Pat Shurmur being patient, protective early in Giants tenure

Saquon 'tweaks' leg in practice (0:48)

The NFL Live crew reacts to Jordan Raanan's report that Giants RB Saquon Barkley walked away from practice "gingerly" after apparently "tweaking" his leg. (0:48)

EAST RUTHERFORD, N.J. -- Each day, every practice, a little bit more becomes apparent about how coach Pat Shurmur will operate as the New York Giants head coach. It appears to be a steady, patient approach, with the intended consequence to show confidence in and protect his players, at least publicly.

Maybe that should have been evident with offensive lineman Ereck Flowers and cornerback Eli Apple taking just about every first-team snap in the spring and early part of the summer. Regardless, it has been cemented with Shurmur’s early approach to the summer.

The Giants haven’t shuffled their lineup much throughout training camp. Whoever has started the summer working with the first team has remained there through the first preseason game. Not much has changed after the preseason-opening 20-10 loss to the Cleveland Browns, either.

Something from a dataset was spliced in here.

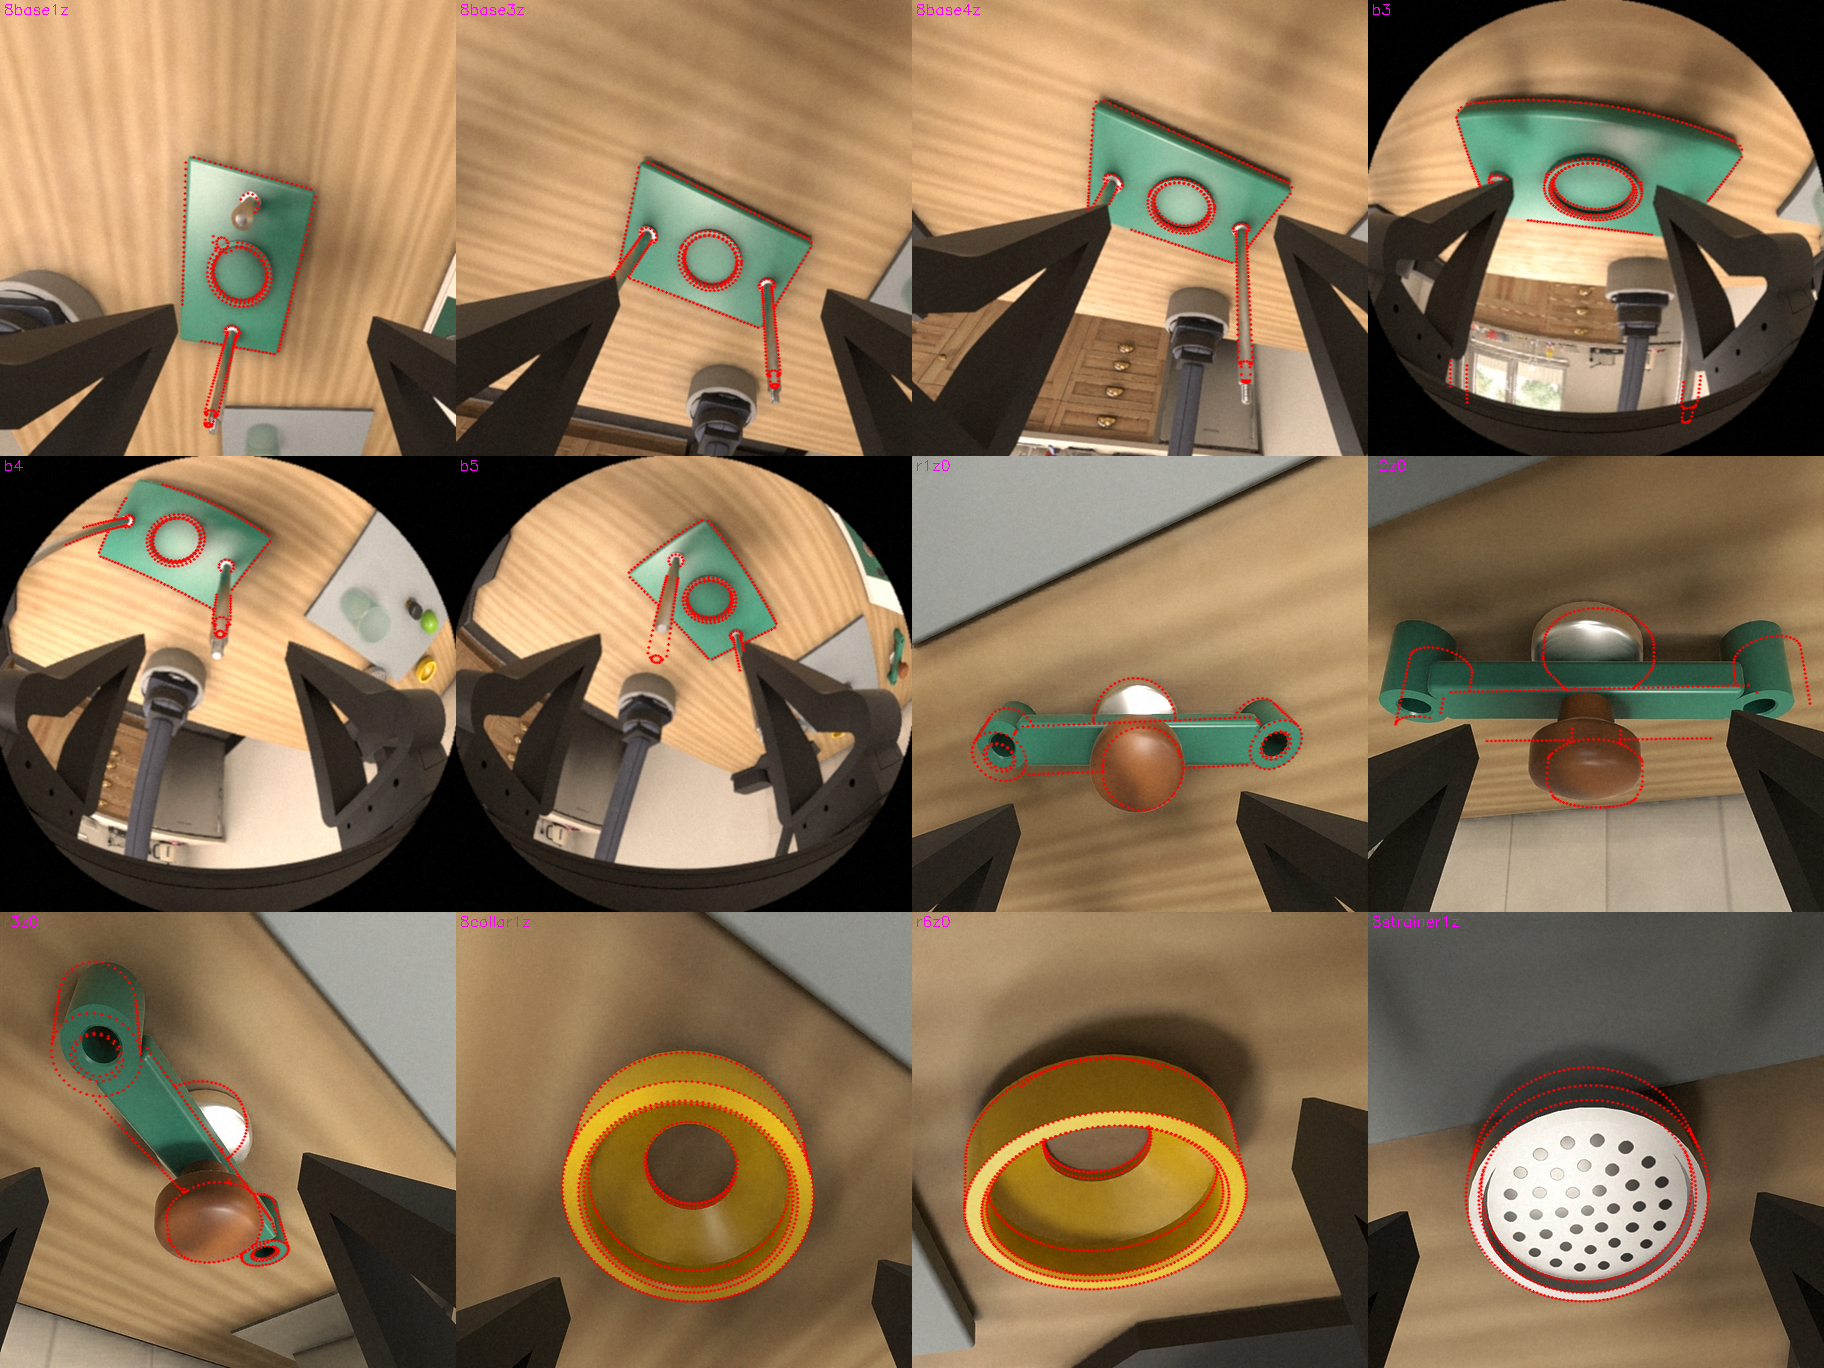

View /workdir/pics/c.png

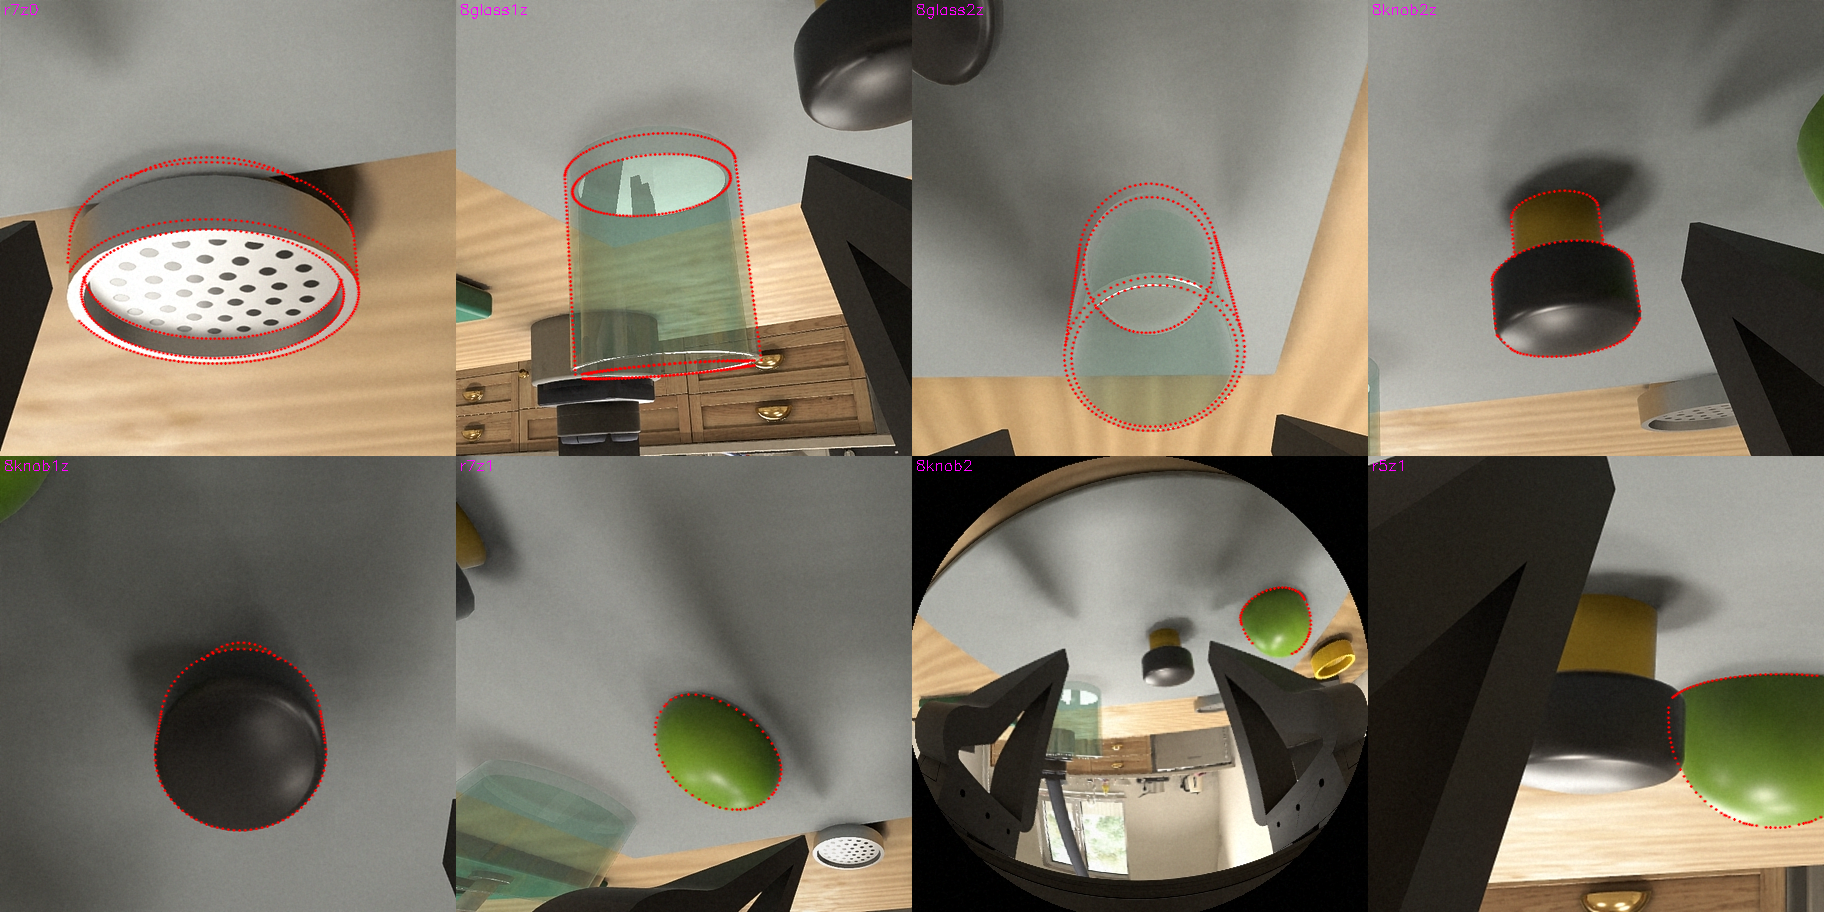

Davis Webb remained the No. 2 quarterback when the Giants returned to practice on Sunday. Jon Halapio remained the first-team center. Curtis Riley was immediately reinserted as the starting free safety upon returning from a hamstring injury. William Gay remained the first option at nickel cornerback and Cody Latimer as the third wide receiver.

To this point, patience is undoubtedly a virtue for Shurmur at his first training camp with the Giants. There are no rash moves or decisions. It’s as if nothing he sees on a specific day -- whether at practice or in a preseason game -- will spur drastic change. Shurmur appears to be thinking big picture rather than spur of the moment. Only time will tell if it’s effective.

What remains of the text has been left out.